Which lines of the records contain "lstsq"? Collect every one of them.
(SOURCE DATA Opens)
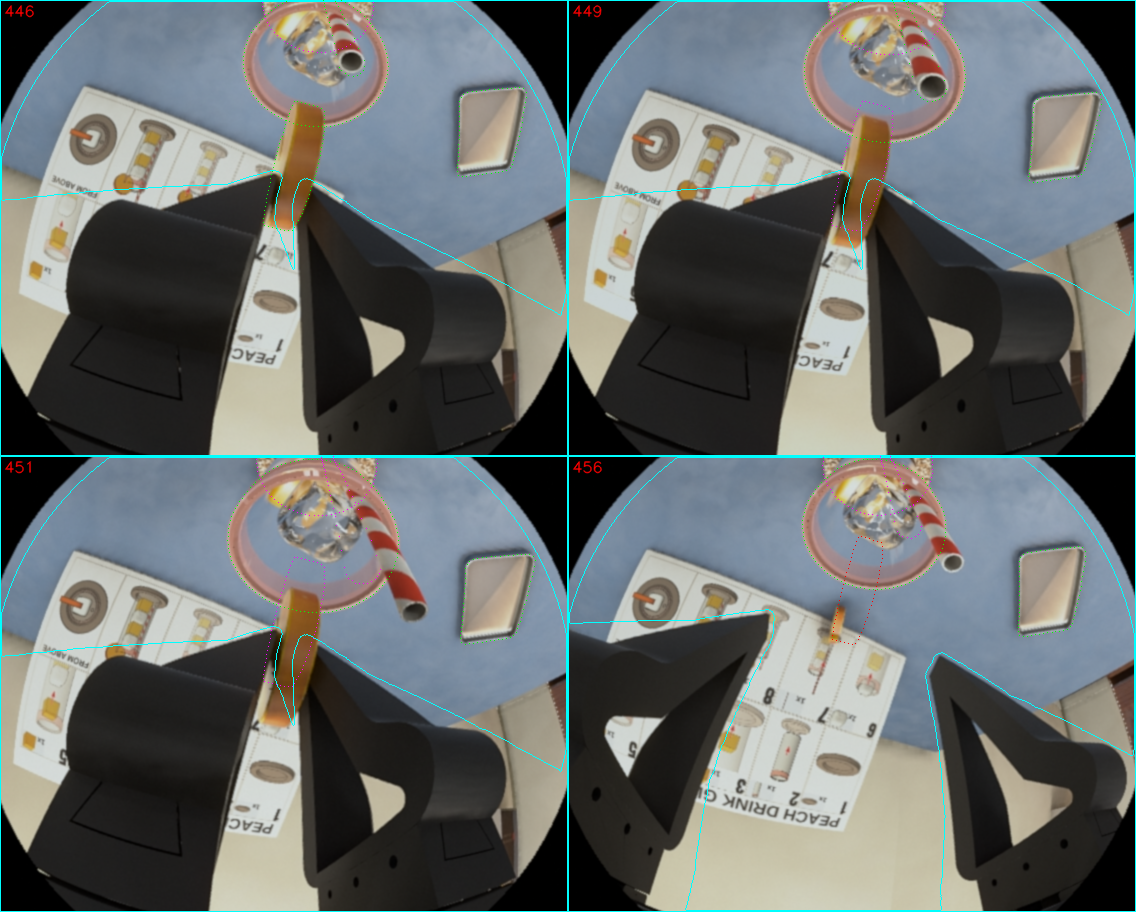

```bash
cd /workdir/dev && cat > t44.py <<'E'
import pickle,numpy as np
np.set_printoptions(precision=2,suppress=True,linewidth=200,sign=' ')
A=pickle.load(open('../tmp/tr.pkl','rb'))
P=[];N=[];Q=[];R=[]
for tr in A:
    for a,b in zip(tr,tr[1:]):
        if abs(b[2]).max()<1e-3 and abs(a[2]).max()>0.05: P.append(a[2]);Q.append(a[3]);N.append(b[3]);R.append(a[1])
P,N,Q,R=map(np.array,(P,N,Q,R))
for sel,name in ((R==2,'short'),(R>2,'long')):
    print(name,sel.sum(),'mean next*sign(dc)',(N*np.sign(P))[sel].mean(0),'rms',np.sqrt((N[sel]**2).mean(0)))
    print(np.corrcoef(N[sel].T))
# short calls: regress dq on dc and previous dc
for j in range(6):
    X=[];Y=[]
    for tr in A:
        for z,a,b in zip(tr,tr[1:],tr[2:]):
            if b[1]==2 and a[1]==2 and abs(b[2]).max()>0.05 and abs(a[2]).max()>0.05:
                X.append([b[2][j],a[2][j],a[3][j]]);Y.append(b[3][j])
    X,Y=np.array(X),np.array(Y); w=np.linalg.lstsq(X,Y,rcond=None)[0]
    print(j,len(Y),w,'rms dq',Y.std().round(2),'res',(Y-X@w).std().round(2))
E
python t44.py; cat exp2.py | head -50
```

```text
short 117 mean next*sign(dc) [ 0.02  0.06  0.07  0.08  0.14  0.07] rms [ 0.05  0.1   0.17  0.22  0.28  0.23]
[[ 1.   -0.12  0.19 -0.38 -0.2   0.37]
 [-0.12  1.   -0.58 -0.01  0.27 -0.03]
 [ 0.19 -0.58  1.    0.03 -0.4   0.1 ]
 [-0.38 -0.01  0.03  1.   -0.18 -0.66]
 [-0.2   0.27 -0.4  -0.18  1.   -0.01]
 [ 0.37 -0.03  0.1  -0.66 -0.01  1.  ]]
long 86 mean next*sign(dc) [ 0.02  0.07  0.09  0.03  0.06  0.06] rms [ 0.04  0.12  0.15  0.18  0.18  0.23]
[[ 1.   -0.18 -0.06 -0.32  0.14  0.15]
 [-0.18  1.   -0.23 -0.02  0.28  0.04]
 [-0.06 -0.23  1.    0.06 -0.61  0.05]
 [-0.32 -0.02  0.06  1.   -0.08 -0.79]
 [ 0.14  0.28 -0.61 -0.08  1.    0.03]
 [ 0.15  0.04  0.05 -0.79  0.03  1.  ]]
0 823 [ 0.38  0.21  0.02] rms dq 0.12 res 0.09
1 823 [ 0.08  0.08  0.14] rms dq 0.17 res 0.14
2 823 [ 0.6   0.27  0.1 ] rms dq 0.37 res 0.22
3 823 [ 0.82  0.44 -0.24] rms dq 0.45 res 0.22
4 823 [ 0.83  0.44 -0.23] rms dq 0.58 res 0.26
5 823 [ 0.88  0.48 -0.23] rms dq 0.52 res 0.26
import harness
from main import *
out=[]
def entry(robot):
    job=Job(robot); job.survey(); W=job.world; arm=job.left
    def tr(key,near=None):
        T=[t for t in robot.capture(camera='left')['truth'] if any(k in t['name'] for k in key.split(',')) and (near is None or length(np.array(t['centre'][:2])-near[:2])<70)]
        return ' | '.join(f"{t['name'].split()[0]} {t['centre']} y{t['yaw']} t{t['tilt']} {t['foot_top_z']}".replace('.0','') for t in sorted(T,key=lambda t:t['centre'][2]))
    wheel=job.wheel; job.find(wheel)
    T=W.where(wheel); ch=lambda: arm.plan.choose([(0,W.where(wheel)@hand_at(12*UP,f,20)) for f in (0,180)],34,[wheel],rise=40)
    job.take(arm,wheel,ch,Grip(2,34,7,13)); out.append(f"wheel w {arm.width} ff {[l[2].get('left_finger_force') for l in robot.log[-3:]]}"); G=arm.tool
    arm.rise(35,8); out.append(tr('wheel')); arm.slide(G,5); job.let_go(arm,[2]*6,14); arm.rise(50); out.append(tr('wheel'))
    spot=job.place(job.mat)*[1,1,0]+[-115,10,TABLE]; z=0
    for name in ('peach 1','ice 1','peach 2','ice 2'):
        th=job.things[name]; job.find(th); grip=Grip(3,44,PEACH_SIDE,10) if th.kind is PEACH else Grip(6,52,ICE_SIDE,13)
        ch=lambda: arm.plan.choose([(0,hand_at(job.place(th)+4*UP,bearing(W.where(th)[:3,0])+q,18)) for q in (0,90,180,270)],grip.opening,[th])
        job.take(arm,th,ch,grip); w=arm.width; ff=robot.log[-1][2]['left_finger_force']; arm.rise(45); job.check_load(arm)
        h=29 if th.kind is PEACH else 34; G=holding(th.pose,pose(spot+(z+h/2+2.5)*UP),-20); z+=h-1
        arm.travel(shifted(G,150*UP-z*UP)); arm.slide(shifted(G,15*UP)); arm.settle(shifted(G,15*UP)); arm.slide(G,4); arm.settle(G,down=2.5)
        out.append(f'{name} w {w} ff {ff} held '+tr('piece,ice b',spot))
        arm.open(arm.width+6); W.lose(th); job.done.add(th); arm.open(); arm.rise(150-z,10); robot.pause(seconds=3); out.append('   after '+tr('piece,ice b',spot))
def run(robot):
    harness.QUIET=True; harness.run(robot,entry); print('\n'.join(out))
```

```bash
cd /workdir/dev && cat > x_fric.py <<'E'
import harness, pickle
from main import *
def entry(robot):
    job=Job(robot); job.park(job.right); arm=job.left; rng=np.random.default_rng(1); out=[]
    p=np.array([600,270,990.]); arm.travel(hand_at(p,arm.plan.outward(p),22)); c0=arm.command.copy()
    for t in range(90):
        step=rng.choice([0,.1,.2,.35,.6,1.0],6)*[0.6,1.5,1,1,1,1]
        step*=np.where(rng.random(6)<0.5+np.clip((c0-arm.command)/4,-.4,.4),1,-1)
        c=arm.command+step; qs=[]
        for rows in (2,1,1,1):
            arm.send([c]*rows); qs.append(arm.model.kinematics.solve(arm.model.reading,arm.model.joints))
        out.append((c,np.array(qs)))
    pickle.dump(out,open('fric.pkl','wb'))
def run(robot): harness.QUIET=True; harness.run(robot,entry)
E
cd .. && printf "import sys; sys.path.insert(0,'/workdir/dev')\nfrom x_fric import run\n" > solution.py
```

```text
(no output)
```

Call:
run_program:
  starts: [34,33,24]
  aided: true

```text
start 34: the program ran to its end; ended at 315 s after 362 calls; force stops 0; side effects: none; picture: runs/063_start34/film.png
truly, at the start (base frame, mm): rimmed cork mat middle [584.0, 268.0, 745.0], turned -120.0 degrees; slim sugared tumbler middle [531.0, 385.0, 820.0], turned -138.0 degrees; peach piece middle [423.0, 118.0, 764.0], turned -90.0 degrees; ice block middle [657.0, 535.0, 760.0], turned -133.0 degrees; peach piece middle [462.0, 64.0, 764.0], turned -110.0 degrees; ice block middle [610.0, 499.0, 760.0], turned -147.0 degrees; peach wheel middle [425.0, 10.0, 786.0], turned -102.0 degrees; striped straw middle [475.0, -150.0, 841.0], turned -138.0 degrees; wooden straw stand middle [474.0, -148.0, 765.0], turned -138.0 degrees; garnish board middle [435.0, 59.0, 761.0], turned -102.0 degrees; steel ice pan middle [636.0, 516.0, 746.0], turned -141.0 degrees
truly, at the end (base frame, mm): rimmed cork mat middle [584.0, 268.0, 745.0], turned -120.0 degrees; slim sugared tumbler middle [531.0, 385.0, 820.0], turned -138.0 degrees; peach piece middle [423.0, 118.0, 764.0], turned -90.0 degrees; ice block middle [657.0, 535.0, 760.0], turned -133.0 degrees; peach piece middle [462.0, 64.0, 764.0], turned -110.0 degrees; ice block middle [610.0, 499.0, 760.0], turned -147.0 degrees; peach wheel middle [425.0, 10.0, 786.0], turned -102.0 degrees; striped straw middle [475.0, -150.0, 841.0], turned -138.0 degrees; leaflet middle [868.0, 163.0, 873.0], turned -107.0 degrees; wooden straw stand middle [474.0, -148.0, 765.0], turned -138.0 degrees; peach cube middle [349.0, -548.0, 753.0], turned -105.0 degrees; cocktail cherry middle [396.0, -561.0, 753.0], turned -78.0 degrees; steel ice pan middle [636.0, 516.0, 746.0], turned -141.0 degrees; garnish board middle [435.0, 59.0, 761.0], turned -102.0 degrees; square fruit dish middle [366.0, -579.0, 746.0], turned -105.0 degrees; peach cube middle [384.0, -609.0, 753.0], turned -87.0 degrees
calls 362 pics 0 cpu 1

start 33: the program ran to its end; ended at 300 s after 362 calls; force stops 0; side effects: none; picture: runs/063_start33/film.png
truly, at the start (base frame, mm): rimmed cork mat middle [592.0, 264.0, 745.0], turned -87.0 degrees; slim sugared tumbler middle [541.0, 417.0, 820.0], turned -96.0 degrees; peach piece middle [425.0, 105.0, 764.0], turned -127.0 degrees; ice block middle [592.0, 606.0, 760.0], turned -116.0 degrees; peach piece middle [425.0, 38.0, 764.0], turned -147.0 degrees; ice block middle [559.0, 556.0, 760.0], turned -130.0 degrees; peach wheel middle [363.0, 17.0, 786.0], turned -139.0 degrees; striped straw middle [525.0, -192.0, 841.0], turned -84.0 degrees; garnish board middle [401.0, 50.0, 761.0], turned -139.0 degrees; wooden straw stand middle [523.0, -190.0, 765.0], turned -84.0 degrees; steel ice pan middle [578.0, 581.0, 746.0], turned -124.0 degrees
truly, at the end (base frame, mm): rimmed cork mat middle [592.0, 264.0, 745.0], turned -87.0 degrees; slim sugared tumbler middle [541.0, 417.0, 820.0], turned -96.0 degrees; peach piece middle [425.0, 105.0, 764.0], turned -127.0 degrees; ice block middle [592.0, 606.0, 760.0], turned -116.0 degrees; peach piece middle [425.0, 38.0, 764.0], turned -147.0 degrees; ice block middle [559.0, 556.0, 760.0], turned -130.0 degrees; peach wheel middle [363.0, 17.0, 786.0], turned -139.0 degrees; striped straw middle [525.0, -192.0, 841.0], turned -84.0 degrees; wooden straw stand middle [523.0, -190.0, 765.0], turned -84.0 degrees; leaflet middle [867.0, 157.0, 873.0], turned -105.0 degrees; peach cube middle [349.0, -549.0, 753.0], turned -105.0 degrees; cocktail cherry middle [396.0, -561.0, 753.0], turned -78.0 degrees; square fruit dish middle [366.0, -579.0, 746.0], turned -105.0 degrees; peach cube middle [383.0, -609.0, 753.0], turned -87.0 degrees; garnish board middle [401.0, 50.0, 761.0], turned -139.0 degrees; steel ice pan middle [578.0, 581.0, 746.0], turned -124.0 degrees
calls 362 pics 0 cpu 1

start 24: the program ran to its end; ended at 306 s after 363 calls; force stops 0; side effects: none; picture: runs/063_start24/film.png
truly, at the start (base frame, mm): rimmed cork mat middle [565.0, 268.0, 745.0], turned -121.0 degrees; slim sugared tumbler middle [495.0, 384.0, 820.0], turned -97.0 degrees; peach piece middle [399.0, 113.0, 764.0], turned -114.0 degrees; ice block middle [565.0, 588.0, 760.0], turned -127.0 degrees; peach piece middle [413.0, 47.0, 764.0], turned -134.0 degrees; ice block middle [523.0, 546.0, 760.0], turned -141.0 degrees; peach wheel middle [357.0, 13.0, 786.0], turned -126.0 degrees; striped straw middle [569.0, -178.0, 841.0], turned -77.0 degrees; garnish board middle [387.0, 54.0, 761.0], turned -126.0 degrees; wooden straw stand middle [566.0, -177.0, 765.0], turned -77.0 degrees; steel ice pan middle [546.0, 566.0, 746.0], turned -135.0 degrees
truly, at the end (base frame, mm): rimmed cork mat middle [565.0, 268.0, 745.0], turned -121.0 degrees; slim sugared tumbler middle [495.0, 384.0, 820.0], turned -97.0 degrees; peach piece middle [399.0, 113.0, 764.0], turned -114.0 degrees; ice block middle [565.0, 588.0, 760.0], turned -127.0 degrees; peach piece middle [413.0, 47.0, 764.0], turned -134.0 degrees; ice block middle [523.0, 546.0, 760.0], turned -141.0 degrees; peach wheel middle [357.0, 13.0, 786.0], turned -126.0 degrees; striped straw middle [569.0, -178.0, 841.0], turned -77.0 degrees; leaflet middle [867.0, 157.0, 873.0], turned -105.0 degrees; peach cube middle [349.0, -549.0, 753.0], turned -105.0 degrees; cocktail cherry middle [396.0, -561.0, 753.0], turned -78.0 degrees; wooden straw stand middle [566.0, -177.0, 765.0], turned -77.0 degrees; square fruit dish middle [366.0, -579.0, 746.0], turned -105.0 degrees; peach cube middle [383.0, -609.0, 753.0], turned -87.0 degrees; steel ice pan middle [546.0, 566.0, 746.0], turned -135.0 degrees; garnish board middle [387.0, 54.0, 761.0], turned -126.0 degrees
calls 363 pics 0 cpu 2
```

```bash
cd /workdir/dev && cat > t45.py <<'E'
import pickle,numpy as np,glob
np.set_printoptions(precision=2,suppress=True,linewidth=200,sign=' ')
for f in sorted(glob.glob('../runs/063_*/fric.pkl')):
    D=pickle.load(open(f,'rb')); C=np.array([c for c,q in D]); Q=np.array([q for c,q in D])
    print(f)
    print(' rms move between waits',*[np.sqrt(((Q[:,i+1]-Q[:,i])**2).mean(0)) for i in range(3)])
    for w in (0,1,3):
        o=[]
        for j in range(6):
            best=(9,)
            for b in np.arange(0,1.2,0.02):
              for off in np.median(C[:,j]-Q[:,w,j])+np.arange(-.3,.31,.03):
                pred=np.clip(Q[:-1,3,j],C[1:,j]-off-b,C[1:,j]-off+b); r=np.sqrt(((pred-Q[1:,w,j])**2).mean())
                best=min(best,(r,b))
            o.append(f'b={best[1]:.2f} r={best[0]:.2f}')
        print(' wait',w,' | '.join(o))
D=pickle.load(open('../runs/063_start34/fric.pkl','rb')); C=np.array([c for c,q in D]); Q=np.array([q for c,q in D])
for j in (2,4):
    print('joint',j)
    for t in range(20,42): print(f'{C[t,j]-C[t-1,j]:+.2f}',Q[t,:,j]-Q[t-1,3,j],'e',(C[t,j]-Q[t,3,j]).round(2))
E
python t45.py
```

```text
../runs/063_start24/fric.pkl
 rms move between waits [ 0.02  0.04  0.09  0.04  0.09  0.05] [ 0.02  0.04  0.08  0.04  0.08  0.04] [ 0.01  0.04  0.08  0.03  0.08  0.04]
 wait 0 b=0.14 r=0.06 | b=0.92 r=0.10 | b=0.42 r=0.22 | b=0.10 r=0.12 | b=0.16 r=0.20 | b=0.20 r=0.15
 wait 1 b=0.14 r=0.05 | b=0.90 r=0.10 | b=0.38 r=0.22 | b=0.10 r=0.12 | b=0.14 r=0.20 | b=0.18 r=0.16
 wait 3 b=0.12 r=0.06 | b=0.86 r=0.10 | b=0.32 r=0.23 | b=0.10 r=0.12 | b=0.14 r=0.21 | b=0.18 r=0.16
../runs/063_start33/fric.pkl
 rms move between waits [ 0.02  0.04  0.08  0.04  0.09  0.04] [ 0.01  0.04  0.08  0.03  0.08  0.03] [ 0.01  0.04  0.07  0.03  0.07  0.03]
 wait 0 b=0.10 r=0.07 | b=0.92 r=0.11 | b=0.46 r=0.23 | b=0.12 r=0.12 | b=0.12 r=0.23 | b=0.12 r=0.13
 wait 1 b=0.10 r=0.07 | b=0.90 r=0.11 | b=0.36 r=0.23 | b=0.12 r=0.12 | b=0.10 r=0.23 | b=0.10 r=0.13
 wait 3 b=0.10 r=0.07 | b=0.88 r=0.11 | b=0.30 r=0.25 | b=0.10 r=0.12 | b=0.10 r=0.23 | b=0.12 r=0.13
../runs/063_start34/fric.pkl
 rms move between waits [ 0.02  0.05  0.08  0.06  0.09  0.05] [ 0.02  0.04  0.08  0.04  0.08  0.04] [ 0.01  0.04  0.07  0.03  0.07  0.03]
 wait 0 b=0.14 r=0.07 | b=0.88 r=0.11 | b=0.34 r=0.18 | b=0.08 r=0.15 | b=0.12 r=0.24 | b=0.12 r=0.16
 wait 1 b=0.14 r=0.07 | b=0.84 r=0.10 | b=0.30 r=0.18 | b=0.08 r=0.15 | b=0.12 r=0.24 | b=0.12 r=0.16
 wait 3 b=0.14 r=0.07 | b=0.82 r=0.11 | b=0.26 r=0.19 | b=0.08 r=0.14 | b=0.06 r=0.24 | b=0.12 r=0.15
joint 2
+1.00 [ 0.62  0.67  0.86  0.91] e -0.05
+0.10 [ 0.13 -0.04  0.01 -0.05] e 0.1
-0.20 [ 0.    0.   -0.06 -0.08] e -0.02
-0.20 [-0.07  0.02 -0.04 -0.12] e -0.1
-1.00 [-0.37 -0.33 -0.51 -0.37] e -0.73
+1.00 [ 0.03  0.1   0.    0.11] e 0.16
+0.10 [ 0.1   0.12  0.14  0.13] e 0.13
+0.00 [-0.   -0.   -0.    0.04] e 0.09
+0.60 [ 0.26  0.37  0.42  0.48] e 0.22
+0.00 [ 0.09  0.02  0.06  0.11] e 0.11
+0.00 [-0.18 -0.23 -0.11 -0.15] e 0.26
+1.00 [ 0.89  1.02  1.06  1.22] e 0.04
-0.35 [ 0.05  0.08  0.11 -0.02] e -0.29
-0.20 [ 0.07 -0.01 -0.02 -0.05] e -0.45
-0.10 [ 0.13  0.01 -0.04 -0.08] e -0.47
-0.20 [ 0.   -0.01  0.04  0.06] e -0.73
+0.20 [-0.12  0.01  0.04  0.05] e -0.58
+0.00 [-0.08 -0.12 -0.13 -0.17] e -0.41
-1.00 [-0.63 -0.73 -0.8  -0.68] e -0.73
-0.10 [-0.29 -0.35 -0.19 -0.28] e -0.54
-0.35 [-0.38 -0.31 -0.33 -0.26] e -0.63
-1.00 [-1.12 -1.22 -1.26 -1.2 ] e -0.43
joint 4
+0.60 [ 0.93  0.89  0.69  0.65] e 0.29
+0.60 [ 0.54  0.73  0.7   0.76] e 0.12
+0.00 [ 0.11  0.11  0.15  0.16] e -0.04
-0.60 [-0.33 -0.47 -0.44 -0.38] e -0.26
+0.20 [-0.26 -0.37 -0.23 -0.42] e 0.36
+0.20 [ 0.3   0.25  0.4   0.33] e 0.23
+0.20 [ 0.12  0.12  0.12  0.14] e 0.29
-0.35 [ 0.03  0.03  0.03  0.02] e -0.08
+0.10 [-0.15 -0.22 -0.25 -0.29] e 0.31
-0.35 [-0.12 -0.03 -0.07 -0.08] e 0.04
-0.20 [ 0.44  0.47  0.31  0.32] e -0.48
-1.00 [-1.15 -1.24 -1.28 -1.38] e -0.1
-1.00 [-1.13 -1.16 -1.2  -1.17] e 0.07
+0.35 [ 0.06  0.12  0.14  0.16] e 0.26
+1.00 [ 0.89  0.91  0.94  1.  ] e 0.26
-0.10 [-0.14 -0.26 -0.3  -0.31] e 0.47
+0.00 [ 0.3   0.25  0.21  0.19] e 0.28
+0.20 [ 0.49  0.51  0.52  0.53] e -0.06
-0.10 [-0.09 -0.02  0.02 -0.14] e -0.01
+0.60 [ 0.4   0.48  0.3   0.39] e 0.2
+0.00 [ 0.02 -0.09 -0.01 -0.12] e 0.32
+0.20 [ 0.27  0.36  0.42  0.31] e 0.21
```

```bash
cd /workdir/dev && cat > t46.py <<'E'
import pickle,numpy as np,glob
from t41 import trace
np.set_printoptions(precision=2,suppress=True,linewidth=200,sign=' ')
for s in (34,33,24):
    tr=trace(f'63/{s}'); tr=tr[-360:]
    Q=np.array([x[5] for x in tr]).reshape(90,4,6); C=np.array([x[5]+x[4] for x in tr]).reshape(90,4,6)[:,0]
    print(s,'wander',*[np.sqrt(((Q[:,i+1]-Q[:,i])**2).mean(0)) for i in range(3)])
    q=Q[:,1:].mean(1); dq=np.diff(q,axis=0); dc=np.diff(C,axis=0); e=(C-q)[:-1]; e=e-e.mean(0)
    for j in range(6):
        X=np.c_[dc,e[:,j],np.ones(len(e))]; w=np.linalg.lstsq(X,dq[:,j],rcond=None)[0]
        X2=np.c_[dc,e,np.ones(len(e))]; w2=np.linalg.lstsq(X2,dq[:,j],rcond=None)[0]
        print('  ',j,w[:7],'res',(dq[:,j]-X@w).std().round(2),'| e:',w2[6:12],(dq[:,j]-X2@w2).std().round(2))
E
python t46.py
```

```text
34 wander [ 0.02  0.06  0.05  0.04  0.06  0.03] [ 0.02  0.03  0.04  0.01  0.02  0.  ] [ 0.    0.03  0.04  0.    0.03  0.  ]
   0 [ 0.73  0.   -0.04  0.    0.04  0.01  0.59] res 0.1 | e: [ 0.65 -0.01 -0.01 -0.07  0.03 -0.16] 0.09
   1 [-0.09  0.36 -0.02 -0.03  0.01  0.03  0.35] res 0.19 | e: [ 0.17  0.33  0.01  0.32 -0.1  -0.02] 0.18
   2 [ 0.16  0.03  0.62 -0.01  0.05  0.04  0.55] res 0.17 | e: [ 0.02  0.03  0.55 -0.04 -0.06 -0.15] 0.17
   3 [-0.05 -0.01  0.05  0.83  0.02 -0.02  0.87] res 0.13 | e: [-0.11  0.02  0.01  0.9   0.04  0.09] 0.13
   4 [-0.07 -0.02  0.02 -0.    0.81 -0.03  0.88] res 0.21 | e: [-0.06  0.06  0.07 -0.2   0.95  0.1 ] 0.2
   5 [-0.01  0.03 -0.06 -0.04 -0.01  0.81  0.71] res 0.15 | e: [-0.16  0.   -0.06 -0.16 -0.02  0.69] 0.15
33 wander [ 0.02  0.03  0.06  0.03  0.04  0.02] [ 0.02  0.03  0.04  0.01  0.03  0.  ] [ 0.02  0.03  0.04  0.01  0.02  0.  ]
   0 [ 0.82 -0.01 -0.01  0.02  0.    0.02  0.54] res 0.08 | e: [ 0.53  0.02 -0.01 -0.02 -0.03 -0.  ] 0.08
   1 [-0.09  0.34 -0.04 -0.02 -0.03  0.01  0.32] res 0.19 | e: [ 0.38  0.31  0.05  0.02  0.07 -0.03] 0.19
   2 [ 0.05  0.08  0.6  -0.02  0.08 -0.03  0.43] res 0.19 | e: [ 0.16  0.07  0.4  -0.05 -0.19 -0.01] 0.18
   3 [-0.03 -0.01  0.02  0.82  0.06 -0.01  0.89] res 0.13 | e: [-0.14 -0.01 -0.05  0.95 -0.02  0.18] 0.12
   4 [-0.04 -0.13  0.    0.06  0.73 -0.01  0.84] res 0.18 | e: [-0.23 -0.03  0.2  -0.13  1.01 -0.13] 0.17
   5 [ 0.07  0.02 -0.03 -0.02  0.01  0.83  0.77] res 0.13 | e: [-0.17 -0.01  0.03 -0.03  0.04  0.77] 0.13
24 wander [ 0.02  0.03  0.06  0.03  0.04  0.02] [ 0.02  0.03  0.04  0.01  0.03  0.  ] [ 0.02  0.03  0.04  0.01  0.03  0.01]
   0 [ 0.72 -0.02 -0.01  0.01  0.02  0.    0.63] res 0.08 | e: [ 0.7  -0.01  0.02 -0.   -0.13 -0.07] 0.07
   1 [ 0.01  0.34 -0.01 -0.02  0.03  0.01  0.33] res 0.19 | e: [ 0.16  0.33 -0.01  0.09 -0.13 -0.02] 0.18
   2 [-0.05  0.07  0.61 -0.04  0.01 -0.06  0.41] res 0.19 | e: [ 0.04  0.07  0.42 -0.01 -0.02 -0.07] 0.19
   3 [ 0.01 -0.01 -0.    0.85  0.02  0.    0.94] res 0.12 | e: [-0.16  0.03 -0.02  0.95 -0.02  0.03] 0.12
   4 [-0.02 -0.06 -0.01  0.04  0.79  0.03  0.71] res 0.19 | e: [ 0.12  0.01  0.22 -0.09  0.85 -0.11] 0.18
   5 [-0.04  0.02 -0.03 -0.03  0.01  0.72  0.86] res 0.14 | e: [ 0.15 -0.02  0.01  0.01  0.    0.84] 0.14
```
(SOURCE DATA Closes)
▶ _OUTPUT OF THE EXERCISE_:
    X,Y=np.array(X),np.array(Y); w=np.linalg.lstsq(X,Y,rcond=None)[0]
        X=np.c_[dc,e[:,j],np.ones(len(e))]; w=np.linalg.lstsq(X,dq[:,j],rcond=None)[0]
        X2=np.c_[dc,e,np.ones(len(e))]; w2=np.linalg.lstsq(X2,dq[:,j],rcond=None)[0]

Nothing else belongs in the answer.